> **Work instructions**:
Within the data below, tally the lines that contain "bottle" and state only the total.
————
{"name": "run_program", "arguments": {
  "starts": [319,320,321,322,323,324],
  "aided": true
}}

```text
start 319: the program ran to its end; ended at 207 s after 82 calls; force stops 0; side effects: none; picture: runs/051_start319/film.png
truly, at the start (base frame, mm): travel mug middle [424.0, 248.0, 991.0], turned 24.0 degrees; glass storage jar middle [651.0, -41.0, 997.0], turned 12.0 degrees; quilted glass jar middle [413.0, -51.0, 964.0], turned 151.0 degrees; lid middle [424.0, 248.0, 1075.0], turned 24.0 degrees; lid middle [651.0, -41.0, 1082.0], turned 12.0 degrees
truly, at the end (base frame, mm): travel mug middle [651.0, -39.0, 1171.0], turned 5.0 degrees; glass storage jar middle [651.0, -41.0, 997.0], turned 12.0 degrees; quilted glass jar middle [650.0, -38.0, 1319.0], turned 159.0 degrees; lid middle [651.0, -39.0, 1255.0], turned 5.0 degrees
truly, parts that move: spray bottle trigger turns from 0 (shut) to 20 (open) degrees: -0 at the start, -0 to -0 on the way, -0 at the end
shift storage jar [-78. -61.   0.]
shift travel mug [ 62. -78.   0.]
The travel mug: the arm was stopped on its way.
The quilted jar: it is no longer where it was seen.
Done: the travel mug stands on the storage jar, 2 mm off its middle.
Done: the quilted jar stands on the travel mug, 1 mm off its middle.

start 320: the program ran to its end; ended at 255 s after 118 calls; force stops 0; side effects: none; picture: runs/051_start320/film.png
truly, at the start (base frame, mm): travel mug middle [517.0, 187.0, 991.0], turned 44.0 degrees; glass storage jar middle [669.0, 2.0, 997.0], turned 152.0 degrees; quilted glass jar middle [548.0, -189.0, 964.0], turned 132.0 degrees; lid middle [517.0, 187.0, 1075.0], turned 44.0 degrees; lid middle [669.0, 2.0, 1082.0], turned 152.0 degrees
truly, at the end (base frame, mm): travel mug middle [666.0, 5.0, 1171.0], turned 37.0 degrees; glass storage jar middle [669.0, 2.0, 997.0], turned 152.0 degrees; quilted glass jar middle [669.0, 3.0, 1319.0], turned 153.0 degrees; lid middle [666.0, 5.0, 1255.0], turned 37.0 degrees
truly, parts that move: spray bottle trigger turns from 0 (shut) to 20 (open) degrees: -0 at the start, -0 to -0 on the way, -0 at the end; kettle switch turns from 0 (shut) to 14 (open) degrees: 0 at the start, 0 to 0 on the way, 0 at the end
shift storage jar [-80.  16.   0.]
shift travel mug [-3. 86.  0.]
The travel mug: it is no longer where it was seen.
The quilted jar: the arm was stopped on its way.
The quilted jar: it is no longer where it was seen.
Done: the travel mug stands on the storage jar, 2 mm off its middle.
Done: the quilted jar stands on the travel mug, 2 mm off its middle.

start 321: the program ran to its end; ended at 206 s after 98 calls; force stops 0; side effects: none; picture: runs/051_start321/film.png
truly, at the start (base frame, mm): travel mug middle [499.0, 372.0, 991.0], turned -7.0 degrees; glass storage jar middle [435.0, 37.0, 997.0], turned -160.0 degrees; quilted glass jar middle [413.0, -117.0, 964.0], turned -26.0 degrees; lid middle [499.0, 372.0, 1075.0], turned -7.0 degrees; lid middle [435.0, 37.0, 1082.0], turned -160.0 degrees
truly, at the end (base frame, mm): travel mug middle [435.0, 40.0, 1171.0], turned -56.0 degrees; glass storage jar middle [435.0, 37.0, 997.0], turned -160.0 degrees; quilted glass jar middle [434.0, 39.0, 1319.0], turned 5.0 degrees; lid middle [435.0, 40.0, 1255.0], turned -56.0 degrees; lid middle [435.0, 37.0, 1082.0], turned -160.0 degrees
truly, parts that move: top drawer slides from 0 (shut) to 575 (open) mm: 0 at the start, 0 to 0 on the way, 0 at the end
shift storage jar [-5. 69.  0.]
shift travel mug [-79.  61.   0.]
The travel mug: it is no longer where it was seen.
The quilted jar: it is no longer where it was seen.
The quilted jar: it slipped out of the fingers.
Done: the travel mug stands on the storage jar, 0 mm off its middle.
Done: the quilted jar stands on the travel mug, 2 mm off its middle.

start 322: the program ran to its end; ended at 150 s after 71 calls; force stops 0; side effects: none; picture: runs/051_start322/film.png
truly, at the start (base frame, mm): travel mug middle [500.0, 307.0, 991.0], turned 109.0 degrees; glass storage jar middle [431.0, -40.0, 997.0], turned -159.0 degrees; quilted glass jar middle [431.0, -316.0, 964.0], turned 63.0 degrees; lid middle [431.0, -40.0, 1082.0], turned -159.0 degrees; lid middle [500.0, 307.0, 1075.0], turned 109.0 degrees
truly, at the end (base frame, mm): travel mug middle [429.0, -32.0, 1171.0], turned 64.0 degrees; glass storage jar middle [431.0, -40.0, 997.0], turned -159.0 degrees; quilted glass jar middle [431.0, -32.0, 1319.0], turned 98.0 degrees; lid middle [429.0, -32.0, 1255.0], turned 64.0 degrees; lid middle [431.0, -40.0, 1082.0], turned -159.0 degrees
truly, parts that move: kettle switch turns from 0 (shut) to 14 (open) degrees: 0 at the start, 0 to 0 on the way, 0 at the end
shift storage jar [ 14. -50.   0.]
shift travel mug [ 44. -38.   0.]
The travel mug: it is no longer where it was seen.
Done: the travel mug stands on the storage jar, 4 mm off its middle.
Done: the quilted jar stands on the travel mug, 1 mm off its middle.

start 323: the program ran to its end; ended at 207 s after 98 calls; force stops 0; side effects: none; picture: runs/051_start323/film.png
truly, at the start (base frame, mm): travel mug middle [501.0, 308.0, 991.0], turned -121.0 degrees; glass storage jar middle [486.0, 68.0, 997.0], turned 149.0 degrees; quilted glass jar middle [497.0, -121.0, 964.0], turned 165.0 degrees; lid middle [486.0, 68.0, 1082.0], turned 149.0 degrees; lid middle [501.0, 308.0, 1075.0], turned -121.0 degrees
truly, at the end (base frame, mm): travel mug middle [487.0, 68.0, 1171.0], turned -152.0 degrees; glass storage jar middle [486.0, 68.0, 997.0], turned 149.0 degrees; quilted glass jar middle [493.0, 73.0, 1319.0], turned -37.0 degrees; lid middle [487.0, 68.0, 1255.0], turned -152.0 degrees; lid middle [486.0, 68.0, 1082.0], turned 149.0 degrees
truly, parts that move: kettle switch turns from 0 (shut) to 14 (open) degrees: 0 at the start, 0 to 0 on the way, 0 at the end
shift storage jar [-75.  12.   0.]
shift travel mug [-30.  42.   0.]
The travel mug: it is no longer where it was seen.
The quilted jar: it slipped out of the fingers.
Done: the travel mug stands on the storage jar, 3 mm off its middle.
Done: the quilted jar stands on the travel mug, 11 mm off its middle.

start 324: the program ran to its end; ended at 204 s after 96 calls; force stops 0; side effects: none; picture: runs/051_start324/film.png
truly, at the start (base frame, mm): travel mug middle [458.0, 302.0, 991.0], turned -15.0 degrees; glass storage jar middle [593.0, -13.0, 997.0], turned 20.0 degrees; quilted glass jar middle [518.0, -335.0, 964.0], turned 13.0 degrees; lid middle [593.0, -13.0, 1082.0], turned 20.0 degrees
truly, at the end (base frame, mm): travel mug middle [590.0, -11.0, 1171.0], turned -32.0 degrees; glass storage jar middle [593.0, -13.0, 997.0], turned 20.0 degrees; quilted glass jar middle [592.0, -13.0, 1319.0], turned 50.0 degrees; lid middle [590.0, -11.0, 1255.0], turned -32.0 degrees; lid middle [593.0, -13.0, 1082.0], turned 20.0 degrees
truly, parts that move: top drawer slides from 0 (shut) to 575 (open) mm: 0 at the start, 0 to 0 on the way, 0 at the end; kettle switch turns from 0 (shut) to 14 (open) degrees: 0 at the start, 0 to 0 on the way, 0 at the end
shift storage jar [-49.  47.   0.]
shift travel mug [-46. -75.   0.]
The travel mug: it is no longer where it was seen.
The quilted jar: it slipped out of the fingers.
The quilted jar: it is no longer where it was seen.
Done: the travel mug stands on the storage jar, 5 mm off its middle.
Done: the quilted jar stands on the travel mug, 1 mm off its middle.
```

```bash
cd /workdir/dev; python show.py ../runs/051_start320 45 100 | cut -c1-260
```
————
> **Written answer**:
2